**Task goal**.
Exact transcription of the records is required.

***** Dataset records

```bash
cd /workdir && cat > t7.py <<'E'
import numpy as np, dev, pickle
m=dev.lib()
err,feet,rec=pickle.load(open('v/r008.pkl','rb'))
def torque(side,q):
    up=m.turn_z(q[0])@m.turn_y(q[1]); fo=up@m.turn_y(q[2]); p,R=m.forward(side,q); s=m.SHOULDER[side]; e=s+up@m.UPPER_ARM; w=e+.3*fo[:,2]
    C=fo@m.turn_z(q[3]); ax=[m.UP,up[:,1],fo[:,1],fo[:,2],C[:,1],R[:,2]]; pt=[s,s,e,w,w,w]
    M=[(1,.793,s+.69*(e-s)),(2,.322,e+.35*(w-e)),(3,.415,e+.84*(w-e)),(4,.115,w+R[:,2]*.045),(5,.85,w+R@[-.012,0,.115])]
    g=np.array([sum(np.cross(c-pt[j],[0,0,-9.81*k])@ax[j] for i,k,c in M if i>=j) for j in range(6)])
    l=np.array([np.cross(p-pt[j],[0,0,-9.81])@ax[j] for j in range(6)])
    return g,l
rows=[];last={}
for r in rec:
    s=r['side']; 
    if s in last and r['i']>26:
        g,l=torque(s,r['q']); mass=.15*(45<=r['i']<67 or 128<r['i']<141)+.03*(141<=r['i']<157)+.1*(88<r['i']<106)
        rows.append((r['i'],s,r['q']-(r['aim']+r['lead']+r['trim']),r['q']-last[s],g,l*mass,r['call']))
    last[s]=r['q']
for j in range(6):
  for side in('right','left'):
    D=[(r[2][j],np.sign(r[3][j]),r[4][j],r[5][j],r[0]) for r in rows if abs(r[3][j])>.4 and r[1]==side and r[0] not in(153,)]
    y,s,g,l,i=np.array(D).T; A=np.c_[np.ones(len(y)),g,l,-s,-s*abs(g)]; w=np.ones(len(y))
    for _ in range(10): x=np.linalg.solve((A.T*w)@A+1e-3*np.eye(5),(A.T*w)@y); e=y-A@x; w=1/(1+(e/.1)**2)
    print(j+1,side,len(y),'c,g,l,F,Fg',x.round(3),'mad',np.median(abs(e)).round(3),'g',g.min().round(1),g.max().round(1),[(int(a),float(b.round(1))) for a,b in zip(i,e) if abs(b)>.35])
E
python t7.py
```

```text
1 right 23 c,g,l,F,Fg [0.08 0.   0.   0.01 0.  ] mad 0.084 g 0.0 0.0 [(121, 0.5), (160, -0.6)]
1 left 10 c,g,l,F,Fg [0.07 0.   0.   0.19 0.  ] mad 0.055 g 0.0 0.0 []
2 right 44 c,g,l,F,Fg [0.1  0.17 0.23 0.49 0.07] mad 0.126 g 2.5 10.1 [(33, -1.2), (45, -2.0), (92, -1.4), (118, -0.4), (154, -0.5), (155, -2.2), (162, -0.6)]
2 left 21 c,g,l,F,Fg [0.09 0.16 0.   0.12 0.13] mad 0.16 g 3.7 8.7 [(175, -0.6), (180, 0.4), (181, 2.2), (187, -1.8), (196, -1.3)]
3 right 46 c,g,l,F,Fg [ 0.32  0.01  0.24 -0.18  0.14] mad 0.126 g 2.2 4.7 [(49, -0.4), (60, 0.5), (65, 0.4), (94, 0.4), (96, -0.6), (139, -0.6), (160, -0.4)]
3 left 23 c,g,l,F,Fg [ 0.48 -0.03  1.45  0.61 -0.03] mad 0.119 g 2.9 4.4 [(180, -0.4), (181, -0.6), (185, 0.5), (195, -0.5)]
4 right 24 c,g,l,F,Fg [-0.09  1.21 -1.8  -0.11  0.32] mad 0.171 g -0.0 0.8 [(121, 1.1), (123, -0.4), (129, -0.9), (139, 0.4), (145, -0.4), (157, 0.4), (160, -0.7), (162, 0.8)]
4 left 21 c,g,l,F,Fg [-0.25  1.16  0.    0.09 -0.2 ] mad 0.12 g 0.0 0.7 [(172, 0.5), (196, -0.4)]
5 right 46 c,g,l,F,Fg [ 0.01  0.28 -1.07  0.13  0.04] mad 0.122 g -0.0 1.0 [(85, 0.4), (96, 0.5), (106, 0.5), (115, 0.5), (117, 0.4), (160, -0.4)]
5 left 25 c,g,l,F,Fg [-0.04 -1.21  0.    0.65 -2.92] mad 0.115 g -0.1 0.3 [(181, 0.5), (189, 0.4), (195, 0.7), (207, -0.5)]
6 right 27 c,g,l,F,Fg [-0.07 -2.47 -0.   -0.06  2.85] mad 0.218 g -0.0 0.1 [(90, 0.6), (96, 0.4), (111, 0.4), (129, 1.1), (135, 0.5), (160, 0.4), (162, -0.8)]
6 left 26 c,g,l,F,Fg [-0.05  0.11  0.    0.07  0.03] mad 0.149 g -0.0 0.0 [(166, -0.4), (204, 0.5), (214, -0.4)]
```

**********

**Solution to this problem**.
```bash
cd /workdir && cat > t7.py <<'E'
import numpy as np, dev, pickle
m=dev.lib()
err,feet,rec=pickle.load(open('v/r008.pkl','rb'))
def torque(side,q):
    up=m.turn_z(q[0])@m.turn_y(q[1]); fo=up@m.turn_y(q[2]); p,R=m.forward(side,q); s=m.SHOULDER[side]; e=s+up@m.UPPER_ARM; w=e+.3*fo[:,2]
    C=fo@m.turn_z(q[3]); ax=[m.UP,up[:,1],fo[:,1],fo[:,2],C[:,1],R[:,2]]; pt=[s,s,e,w,w,w]
    M=[(1,.793,s+.69*(e-s)),(2,.322,e+.35*(w-e)),(3,.415,e+.84*(w-e)),(4,.115,w+R[:,2]*.045),(5,.85,w+R@[-.012,0,.115])]
    g=np.array([sum(np.cross(c-pt[j],[0,0,-9.81*k])@ax[j] for i,k,c in M if i>=j) for j in range(6)])
    l=np.array([np.cross(p-pt[j],[0,0,-9.81])@ax[j] for j in range(6)])
    return g,l
rows=[];last={}
for r in rec:
    s=r['side']; 
    if s in last and r['i']>26:
        g,l=torque(s,r['q']); mass=.15*(45<=r['i']<67 or 128<r['i']<141)+.03*(141<=r['i']<157)+.1*(88<r['i']<106)
        rows.append((r['i'],s,r['q']-(r['aim']+r['lead']+r['trim']),r['q']-last[s],g,l*mass,r['call']))
    last[s]=r['q']
for j in range(6):
  for side in('right','left'):
    D=[(r[2][j],np.sign(r[3][j]),r[4][j],r[5][j],r[0]) for r in rows if abs(r[3][j])>.4 and r[1]==side and r[0] not in(153,)]
    y,s,g,l,i=np.array(D).T; A=np.c_[np.ones(len(y)),g,l,-s,-s*abs(g)]; w=np.ones(len(y))
    for _ in range(10): x=np.linalg.solve((A.T*w)@A+1e-3*np.eye(5),(A.T*w)@y); e=y-A@x; w=1/(1+(e/.1)**2)
    print(j+1,side,len(y),'c,g,l,F,Fg',x.round(3),'mad',np.median(abs(e)).round(3),'g',g.min().round(1),g.max().round(1),[(int(a),float(b.round(1))) for a,b in zip(i,e) if abs(b)>.35])
E
python t7.py
```

```text
1 right 23 c,g,l,F,Fg [0.08 0.   0.   0.01 0.  ] mad 0.084 g 0.0 0.0 [(121, 0.5), (160, -0.6)]
1 left 10 c,g,l,F,Fg [0.07 0.   0.   0.19 0.  ] mad 0.055 g 0.0 0.0 []
2 right 44 c,g,l,F,Fg [0.1  0.17 0.23 0.49 0.07] mad 0.126 g 2.5 10.1 [(33, -1.2), (45, -2.0), (92, -1.4), (118, -0.4), (154, -0.5), (155, -2.2), (162, -0.6)]
2 left 21 c,g,l,F,Fg [0.09 0.16 0.   0.12 0.13] mad 0.16 g 3.7 8.7 [(175, -0.6), (180, 0.4), (181, 2.2), (187, -1.8), (196, -1.3)]
3 right 46 c,g,l,F,Fg [ 0.32  0.01  0.24 -0.18  0.14] mad 0.126 g 2.2 4.7 [(49, -0.4), (60, 0.5), (65, 0.4), (94, 0.4), (96, -0.6), (139, -0.6), (160, -0.4)]
3 left 23 c,g,l,F,Fg [ 0.48 -0.03  1.45  0.61 -0.03] mad 0.119 g 2.9 4.4 [(180, -0.4), (181, -0.6), (185, 0.5), (195, -0.5)]
4 right 24 c,g,l,F,Fg [-0.09  1.21 -1.8  -0.11  0.32] mad 0.171 g -0.0 0.8 [(121, 1.1), (123, -0.4), (129, -0.9), (139, 0.4), (145, -0.4), (157, 0.4), (160, -0.7), (162, 0.8)]
4 left 21 c,g,l,F,Fg [-0.25  1.16  0.    0.09 -0.2 ] mad 0.12 g 0.0 0.7 [(172, 0.5), (196, -0.4)]
5 right 46 c,g,l,F,Fg [ 0.01  0.28 -1.07  0.13  0.04] mad 0.122 g -0.0 1.0 [(85, 0.4), (96, 0.5), (106, 0.5), (115, 0.5), (117, 0.4), (160, -0.4)]
5 left 25 c,g,l,F,Fg [-0.04 -1.21  0.    0.65 -2.92] mad 0.115 g -0.1 0.3 [(181, 0.5), (189, 0.4), (195, 0.7), (207, -0.5)]
6 right 27 c,g,l,F,Fg [-0.07 -2.47 -0.   -0.06  2.85] mad 0.218 g -0.0 0.1 [(90, 0.6), (96, 0.4), (111, 0.4), (129, 1.1), (135, 0.5), (160, 0.4), (162, -0.8)]
6 left 26 c,g,l,F,Fg [-0.05  0.11  0.    0.07  0.03] mad 0.149 g -0.0 0.0 [(166, -0.4), (204, 0.5), (214, -0.4)]
```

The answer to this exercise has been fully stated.